The raw prompt returned by the OpenAI API will look like this:
Medium: Digital illustration with a flat, stylized aesthetic for use in advertising. Description: An illustration capturing the vibrant energy of Miami Beach, with the iconic pastel-colored art deco buildings and palm trees lining the streets. Elements: Buildings: The art deco buildings are painted in pastel colors, with sharp geometric lines and decorative accents. Palm trees: The tall palm trees are silhouetted against the clear blue sky, their fronds rustling in the breeze. Beach: The white sand beach stretches along the shoreline, with turquoise waves lapping at the shore. People: Crowds of people, dressed in brightly colored swimsuits and beachwear, are seen strolling along the boardwalk and lounging on the sand. Neon signs: Bright neon signs advertising hotels, restaurants, and clubs line the streets, adding to the energetic atmosphere.
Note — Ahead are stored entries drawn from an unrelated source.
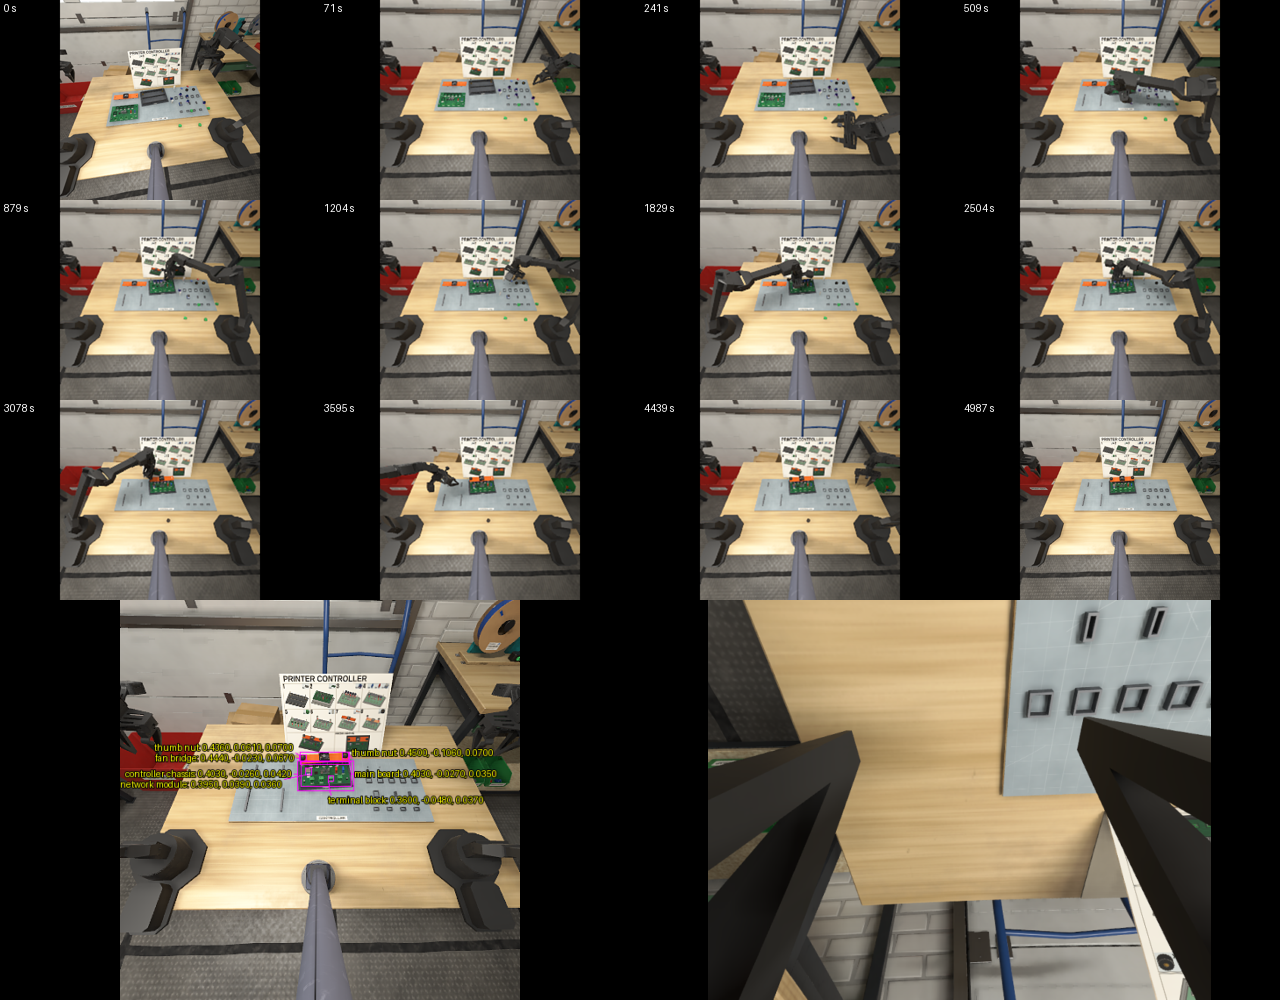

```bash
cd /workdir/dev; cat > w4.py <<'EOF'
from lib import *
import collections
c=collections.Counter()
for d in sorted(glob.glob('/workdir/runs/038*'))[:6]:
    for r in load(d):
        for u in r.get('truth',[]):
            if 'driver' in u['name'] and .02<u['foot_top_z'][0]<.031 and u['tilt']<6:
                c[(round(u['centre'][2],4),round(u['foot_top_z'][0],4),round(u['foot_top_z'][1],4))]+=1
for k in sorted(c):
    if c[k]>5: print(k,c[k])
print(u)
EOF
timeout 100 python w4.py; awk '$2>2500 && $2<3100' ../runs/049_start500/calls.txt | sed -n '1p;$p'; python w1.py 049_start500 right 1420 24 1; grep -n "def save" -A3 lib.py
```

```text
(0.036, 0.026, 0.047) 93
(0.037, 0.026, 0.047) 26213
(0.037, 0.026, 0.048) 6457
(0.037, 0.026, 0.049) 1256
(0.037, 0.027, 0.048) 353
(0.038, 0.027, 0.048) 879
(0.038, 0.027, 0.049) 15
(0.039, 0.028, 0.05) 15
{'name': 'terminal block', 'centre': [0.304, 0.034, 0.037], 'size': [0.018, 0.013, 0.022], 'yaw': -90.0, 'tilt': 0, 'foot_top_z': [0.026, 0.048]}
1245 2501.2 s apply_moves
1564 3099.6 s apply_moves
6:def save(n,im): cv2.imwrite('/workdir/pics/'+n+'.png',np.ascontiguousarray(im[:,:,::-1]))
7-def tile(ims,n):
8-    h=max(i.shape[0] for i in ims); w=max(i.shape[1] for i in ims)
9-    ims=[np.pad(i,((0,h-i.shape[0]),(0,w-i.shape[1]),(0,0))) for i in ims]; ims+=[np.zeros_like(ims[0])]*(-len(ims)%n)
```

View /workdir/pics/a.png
The notebook will parse that into a hash and then combine the values into a paragraph. Then, it will generate a parameters string based on the settings in the UI widgets. And finally, it will concatenate the prompt and the parameters string.
To use this notebook, you'll need:
- An OpenAI API key. You can sign up for one here.
- Python 3.x installed on your system.
- Jupyter notebook installed on your system.
This notebook requires a few Python libraries. The first cell of the notebook will attempt to install and load the libraries.
- Clone this repository to your local machine.
- Save your OpenAI API key in a file named
openai_api_key.txt
in the same folder as the Jupyter notebook. - If you want to modify the system prompt used by GPT-3.5-turbo, edit the
system_prompt.txt
file.''
- Open the Jupyter notebook:
jupyter notebook midjourney_image_prompt_generator.ipynb
- Run ALL the cells in the notebook in order. You must run the cells at the end to define functions before you can generate prompts.
- In the interactive UI, enter a description of the image you want to generate in the text input field.
- Click the "Generate" button. The generated prompt will be displayed and automatically copied to your clipboard.
- Use the generated prompt with the Midjourney AI image generation service.
This project is licensed under the MIT License. See the LICENSE file for details.